Auf Vermittlung der Jugendberufshilfe des Kommunalen Jobcenters hat es eine Kooperation mit der Friedrich-Ebert-Realschule vereinbart. Ziel ist es, junge Menschen für eine Ausbildung in der Altenpflege zu gewinnen.
Aktuell fehlen deutschlandweit derzeit rund 30 000 Fachkräfte. Aufgrund des demografischen Wandels dürfte diese Zahl nach Einschätzung von Experten bis 2020 auf bis zu 220 000 ansteigen - Zahlen, die auch vor den Altenheimen sowie den ambulanten Pflegediensten in Hamm nicht Halt machen. Allein zwischen August 2013 und Juli 2014 wurden über den Bezirk Hamm der Agentur für Arbeit 165 Fachkräfte in der Altenpflege gesucht.
Nur ein Tropfen auf den heißen Stein sind da die 25 angehenden Altenpfleger, die sich derzeit im Fachseminar für Altenpflege am Berufsförderungswerk (bfW) Hamm auf ihre Abschlussprüfung vorbereiten. "Ohne sich bewerben zu müssen, haben bereits alle eine Stelle gefunden", schilderte Christian Ley vom Fachseminar. Sie hätten sich den Arbeitsplatz aussuchen können. Regelmäßig erreichten ihn Nachfragen von Hammer Altenheimen nach Fachkräften.
Fachkräftemangel hat auch Hamm erreicht
Kommunen wie Solingen seien mittlerweile sogar so weit, dass sie Fachkräfte im Ausland - in diesem Fall Spanien - anwerben, wusste Manfred Hielen (Kommunales Jobcenter) zu berichten. Aber auch im Erzbistum Paderborn gebe es derartige Bestrebungen, schilderte Elisabeth Mischke, Leiterin des Altenheims St. Josefs. Aktuell gebe es in ihrem Haus noch keinen Fachkräftemangel. Um den auch in Zukunft zu verhindern, setzt das Altenheim auf die Ausbildung. "Aktuell haben wir elf Auszubildende."
Im Idealfall werden 2016 auch einige Entlassschüler der Friedrich-Ebert-Realschule eine Ausbildung im Herringer Altenheim beginnen. Nach Angaben von Susan Parsiani, die als Lehrerin an der Realschule arbeitet, wollen 15 bis 17 Schülerinnen der 9. Klassen an einem freiwilligen Projekt teilnehmen, das in zwei Wochen im Altenheim St. Josef beginnt. Bis zum Projektabschluss Mitte November werden immer mittwochs zwischen 14 und 16 Uhr verschiedene Themen aus dem Bereich der Altenpflege aufbereitet. Begleitet werden die Schülerinnen dabei von den Pflegefachkräften Justine John und Marlene Preuß, die beide im Altenheim St. Josef ihre Ausbildung absolviert haben.

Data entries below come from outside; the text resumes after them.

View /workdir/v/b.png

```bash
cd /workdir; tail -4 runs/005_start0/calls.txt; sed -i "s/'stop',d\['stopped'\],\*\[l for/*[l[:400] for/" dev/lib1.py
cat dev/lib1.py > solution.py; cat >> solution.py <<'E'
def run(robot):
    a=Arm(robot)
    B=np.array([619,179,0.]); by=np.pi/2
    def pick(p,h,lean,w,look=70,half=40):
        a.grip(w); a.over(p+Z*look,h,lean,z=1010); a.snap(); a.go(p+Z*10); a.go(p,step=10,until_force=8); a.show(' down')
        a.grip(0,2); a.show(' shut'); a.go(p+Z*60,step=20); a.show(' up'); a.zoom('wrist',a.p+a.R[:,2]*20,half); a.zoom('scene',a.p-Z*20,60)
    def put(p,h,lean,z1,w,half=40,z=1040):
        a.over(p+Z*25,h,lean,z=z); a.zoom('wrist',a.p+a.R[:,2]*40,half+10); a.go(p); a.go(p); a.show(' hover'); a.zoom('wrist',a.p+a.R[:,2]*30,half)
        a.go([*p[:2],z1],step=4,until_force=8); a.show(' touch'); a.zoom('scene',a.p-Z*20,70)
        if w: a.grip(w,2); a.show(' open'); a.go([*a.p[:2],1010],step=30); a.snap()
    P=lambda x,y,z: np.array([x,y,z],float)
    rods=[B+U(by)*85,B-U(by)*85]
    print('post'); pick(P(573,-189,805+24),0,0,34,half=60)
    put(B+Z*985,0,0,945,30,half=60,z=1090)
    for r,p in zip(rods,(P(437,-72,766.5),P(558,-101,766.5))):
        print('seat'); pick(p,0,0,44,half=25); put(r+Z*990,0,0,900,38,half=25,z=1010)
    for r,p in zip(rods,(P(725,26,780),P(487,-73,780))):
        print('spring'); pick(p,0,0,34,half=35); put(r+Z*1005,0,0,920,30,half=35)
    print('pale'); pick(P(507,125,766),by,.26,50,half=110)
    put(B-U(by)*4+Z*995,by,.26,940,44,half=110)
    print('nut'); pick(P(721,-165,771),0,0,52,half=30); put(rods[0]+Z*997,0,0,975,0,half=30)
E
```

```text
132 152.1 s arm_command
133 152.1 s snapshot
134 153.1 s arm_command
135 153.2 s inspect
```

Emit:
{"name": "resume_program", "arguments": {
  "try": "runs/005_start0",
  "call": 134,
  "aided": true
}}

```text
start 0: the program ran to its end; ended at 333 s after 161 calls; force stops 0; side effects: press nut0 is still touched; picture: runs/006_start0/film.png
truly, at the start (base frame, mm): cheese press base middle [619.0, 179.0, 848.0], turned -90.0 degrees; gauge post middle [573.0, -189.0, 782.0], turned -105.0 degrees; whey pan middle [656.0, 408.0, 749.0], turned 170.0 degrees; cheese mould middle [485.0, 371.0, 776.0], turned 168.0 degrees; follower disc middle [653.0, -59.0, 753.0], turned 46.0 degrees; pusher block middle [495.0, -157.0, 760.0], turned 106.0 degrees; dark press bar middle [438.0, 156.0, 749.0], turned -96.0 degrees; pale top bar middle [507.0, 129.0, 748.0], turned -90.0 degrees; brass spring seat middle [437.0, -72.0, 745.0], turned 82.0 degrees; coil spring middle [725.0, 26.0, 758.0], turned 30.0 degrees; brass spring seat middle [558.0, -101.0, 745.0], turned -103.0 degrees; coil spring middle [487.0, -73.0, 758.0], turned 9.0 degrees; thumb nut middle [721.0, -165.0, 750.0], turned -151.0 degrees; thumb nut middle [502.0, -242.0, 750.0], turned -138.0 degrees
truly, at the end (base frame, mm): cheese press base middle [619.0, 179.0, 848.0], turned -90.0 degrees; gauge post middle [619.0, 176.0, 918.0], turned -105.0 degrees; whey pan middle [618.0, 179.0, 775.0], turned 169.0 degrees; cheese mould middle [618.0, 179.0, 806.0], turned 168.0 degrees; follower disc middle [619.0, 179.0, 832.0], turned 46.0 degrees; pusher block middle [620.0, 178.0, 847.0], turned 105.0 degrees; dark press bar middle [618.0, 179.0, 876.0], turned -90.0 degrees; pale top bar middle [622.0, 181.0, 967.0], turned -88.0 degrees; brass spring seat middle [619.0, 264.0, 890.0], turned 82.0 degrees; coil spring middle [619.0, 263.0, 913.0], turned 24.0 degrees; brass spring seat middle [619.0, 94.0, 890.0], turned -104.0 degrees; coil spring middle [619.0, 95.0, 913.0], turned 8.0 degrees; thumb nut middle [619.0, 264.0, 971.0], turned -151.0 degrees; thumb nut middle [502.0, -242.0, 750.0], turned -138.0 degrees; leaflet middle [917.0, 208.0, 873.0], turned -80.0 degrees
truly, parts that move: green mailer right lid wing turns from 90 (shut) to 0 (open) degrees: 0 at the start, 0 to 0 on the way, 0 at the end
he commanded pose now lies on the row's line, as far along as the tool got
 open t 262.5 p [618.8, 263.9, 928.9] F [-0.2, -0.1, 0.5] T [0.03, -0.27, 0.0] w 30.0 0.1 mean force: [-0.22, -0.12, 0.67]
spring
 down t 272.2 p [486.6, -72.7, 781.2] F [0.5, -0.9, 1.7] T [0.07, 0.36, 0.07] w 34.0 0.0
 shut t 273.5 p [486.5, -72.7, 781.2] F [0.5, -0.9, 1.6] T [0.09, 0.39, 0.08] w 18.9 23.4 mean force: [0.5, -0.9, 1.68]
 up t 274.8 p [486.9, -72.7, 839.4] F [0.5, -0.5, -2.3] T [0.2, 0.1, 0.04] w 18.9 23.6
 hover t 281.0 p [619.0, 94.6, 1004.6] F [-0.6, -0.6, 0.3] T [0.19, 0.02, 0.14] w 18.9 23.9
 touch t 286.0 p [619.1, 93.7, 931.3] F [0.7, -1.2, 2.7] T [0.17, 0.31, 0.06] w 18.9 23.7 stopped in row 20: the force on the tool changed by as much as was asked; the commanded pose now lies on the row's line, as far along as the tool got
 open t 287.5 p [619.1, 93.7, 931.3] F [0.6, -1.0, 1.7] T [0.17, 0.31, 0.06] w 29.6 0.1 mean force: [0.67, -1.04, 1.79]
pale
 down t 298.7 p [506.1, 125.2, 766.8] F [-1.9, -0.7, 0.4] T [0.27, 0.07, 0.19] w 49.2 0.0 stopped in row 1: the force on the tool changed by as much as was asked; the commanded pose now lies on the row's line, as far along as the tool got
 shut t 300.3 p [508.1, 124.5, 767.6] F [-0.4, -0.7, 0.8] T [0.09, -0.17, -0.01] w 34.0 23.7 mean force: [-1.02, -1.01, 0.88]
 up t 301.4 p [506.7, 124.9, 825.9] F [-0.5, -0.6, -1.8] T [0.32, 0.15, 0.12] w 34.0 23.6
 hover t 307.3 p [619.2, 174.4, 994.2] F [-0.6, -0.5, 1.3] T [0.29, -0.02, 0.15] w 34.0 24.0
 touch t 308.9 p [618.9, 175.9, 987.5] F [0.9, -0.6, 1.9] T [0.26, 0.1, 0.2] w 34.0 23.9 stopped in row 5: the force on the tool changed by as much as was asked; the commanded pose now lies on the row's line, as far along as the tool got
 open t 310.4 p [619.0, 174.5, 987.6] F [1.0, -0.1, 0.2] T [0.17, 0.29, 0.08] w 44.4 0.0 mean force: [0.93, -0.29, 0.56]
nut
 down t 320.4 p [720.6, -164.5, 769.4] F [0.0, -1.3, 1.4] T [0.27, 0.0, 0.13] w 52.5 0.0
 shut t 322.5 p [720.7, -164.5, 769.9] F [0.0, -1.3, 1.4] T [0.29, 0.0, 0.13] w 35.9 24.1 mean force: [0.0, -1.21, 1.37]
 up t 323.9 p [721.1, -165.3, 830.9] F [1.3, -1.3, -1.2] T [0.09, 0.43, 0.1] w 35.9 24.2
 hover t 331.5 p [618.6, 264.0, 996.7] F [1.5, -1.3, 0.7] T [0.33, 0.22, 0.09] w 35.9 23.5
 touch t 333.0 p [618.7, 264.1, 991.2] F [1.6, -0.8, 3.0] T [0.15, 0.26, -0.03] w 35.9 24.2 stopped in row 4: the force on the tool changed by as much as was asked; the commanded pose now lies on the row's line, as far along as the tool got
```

Sie wollen unter anderem Themen wie die körperlichen Auswirkungen des Alterungsprozesses oder Krankheitsbilder im Alter darstellen. Mithilfe externer Kräfte sollen aber auch Themen wie "Wohnen im Alter" (Karin Korittke, Wohnungsagentur für Senioren und Behinderte) und "Ausbildung und Berufe in der Pflege" (Christian Ley) im Rahmen des Projekts, an dessen Ende die Teilnehmerinnen ein Zertifikat erhalten, besprochen werden. "Durch das praxisorientierte Projekt möchten wir bei den Schülern auch Hemmschwellen abbauen", formulierten Hie- len, Mischke und Parsiani sowie die beiden Bildungsbegleiter Matthias Kiening und Marlies Rogge-Apolte ein weiteres Ziel. "Wir hoffen, dass sich möglichst viele Teilnehmerinnen im Frühjahr für ein Praktikum bei uns und später für eine Ausbildung in der Altenpflege entscheiden", so Mischke, die es zudem freuen würde, wenn die Teilnehmerinnen als Multiplikatoren auftreten und Werbung für den Beruf des Altenpflegers betreiben könnten.
Derartige Kooperationen zwischen einer Schule und einer Pflegeeinrichtung kann sich Hielen auch an anderen Stellen im Hamm vorstellen - auch und gerade vorm Hintergrund des Fachkräftemangels.